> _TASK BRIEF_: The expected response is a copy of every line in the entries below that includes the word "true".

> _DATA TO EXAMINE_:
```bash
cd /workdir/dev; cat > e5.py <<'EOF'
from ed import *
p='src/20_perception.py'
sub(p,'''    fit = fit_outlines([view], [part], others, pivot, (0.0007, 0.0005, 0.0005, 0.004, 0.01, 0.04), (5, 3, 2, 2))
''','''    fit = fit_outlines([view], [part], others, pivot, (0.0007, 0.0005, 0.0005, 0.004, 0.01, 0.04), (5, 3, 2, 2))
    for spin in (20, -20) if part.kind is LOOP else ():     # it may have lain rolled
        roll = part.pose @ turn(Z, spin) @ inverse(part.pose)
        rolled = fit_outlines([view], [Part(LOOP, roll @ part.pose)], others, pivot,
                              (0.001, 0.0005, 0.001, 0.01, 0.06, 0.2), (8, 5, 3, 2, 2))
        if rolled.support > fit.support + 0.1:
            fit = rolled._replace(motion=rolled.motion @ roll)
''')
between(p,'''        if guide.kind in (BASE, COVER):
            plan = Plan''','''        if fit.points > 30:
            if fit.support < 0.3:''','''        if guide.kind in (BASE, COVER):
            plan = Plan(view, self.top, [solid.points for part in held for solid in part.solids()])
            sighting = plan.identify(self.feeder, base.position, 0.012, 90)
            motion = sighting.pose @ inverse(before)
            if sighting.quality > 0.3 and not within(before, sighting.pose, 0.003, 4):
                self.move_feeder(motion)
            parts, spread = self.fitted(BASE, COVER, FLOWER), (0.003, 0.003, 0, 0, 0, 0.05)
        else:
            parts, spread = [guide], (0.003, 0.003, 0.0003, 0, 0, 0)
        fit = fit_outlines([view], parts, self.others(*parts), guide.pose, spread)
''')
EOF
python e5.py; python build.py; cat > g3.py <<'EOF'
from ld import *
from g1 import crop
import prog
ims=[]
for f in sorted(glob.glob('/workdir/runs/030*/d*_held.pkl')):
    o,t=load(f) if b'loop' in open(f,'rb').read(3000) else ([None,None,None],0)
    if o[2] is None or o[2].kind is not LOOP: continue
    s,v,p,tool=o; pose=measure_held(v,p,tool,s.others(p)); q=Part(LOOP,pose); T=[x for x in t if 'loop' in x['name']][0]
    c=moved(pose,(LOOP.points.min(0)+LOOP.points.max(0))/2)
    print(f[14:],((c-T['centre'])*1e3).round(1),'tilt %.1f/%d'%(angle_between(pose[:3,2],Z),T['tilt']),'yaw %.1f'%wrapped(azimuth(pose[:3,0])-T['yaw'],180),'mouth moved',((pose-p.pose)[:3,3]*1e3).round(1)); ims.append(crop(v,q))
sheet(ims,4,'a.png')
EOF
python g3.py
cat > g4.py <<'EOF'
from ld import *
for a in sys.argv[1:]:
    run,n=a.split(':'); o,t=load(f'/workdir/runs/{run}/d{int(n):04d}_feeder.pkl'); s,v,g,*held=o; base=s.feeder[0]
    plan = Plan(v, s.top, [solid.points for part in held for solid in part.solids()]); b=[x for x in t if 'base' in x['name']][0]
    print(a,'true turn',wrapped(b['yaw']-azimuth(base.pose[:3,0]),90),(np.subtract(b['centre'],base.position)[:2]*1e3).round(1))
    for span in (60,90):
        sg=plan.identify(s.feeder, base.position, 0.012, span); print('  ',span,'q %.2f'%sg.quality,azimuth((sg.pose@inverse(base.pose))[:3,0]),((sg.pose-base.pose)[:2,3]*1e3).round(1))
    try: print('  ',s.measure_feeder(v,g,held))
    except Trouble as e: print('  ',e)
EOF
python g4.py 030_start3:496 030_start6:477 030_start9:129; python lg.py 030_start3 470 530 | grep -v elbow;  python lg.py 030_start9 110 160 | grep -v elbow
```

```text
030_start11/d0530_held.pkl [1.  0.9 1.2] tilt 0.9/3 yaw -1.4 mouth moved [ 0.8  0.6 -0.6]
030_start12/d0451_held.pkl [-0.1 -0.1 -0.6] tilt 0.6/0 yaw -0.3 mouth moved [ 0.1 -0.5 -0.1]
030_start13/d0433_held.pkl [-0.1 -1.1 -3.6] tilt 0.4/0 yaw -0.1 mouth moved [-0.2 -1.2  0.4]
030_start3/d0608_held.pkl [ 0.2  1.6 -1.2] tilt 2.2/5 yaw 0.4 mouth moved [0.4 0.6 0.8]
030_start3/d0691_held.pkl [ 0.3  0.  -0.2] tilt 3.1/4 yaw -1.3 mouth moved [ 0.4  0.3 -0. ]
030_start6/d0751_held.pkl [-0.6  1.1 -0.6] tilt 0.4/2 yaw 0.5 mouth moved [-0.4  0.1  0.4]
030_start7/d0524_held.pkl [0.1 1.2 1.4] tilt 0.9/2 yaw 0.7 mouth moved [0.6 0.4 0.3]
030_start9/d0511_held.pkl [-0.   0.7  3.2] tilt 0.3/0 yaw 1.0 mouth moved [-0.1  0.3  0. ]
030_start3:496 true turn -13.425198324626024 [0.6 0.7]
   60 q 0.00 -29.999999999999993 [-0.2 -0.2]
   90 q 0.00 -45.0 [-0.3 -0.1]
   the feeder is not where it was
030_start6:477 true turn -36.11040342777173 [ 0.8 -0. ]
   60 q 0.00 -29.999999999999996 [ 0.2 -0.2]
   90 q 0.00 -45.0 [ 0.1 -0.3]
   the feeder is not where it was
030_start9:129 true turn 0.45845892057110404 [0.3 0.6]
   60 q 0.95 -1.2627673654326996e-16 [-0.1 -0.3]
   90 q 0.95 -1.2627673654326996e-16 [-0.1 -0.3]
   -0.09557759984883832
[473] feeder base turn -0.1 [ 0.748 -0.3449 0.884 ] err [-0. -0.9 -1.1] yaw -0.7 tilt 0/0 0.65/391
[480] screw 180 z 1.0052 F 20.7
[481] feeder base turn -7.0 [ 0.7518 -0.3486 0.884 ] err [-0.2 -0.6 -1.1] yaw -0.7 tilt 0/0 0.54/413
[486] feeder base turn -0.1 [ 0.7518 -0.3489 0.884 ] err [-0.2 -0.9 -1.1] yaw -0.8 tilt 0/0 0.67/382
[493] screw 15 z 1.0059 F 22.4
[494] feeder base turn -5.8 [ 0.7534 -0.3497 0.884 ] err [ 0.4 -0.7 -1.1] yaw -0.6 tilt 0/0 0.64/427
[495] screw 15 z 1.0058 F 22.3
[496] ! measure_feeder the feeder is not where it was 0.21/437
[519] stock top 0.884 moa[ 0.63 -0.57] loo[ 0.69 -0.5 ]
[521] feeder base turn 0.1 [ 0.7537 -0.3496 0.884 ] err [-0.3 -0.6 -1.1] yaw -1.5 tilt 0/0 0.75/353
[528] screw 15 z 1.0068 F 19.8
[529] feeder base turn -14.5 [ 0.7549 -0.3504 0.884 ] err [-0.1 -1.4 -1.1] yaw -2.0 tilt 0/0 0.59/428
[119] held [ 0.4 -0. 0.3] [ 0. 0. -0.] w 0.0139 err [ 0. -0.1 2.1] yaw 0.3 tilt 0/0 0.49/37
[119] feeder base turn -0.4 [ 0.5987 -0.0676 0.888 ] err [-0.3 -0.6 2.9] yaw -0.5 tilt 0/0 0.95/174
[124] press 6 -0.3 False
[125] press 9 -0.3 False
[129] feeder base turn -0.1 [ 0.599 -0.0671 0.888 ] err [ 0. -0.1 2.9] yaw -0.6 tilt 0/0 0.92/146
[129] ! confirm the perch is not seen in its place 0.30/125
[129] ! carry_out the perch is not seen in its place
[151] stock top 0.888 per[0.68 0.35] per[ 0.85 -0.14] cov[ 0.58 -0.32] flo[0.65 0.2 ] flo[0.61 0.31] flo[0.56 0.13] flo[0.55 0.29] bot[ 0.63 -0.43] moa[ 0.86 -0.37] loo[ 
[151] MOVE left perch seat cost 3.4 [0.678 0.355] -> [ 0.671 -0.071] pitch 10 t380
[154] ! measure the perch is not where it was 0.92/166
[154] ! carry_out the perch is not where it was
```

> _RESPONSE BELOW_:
    print(a,'true turn',wrapped(b['yaw']-azimuth(base.pose[:3,0]),90),(np.subtract(b['centre'],base.position)[:2]*1e3).round(1))
030_start3:496 true turn -13.425198324626024 [0.6 0.7]
030_start6:477 true turn -36.11040342777173 [ 0.8 -0. ]
030_start9:129 true turn 0.45845892057110404 [0.3 0.6]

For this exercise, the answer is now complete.